姑且不继续深论ChatGPT的技术机制,当下的人工智能的确在可形式化、可表征化的数据处理方面有着人类无法比拟的强大能力,并且其优势正在以几何速度持续扩大。这种表征机制一定程度上也可解释人工智能与法律思维之间为何具有较强的表面相似性,以及机器学习与法律推理是“异曲同工”可比照的。例如,针对特殊法律场景建构符合法律知识图谱的人工神经网络模型可模拟人类经验实现归纳与类比推理,并抽出一般性的适用规则;而在更早之前,符号主义的编程法就已经开启了对“大前提─小前提─结论”这一经典三段论演绎推理的模仿拟制。众所周知,世界两大法系也即普通法与大陆法分别强调并推崇“归纳”和“演绎”的重要性。
总体来看,ChatGPT展现出的语言语法能力、逻辑推导能力乃至语境创造能力均是前所未有的。置于法律应用领域,其对于法律从业人员的语言组织,对于法律素材的归集和整合,都能造成冲击并形成重大突破。也由此,ChatGPT的问世将大规模替代法律职业共同体的诸多初级服务工作(以案头内容为主)的担忧则不无道理。比较典型的法律应用场景包括但不限于:通过提问的方式推进条款查找与法律查明;结合争端类型梳理法律关系;给定事实要件求证法律效果;撰写及审核各类法律文书等等。
法律职业群体的基本定力
在法律职业被人工智能逐步取代的叙事和焦虑下,法律人群体如何找寻确定性?以及更抽象且哲学性的,人工智能究竟是赋能性质的抑或是导致人类的自我罢黜?暂且抛开法律专业不谈,当中引发争议的核心原因莫过于,ChatGPT深刻地“侵入”了语言领域,而语言恰巧反映出人类的本质。当人类的自主性或称主体性要害史无前例地被击中并招致危机时,一系列哲学式的追问则不可避免:
首先是关于ChatGPT无法达至哪些法律专业领域或场景?如前述,由于现时人工智能技术过度依赖语言及推理的表征机制,其底座原理是概率,以至于难以对诸如直觉或经验性知识等人类特有的非表征语言系统与非形式化知识做出负责任的决断。该局限在法律视域内,则生动地体现在霍姆斯大法官于《普通法》开篇的经典论断中:“法律的生命不是逻辑,而是经验……一个时代为人们感受到的需求、主流道德和政治理论、对公共政策的直觉……在决定赖以治理人们的规则方面的作用都比三段论推理大得多。”在该意义上,普通法社会中的法律职业群体似乎较大陆法系而言受人工智能发展的消极影响较小。

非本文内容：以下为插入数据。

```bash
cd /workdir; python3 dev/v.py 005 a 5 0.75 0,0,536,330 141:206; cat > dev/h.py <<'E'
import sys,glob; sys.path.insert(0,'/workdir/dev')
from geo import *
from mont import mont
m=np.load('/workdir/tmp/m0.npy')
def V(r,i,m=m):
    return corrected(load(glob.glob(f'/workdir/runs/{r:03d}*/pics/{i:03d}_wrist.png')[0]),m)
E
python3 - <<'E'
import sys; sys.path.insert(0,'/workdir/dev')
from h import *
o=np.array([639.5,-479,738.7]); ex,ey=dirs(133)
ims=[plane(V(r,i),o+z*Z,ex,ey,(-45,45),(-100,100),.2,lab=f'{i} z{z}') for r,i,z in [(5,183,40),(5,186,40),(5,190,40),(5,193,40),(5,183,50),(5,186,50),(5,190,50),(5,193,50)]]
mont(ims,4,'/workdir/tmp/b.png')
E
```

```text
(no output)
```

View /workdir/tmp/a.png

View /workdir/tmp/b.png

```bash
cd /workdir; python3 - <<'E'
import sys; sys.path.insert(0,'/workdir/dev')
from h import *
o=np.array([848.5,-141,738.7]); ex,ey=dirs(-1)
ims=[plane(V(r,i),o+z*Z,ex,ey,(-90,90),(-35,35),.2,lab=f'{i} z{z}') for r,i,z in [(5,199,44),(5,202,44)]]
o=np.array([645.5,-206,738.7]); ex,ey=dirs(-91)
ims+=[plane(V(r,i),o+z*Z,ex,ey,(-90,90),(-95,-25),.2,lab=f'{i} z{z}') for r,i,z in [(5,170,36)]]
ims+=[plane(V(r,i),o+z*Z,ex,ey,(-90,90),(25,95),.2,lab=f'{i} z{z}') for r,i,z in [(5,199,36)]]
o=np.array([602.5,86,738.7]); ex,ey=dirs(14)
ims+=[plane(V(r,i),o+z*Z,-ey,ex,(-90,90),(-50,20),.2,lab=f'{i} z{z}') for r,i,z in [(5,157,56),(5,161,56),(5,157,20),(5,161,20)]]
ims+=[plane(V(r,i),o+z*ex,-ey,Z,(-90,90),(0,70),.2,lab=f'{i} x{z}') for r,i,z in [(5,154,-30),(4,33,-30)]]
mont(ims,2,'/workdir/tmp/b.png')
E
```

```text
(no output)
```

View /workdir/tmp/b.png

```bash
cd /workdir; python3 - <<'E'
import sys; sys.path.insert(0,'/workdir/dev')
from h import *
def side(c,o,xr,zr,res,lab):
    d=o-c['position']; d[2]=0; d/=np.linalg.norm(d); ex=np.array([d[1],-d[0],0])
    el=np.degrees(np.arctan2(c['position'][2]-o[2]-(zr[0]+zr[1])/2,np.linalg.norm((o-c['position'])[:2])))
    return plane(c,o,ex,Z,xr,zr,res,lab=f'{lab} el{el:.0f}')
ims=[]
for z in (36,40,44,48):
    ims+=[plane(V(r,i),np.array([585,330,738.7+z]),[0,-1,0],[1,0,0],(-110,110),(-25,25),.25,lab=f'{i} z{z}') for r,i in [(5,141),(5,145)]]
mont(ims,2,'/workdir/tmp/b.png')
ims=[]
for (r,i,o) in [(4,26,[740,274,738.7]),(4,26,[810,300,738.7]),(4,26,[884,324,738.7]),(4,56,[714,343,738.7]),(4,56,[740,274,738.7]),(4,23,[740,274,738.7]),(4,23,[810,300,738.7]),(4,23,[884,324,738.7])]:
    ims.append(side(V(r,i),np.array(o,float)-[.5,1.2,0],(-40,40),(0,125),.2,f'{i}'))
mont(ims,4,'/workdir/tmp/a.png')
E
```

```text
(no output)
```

诚然,问题的关键仍在于,真实法律实践情境中的实质性事项,例如法律行为涉及的躬行式的判断力与价值排序选择、直觉与想像力、主动去伪存真的批判性思维、融贯性的学理分析(德沃金语)等主观因素,依然仰赖于法律职业人士的经验能动。对此,人工智能短板明显,相信这是优秀法律人的基本定力所在。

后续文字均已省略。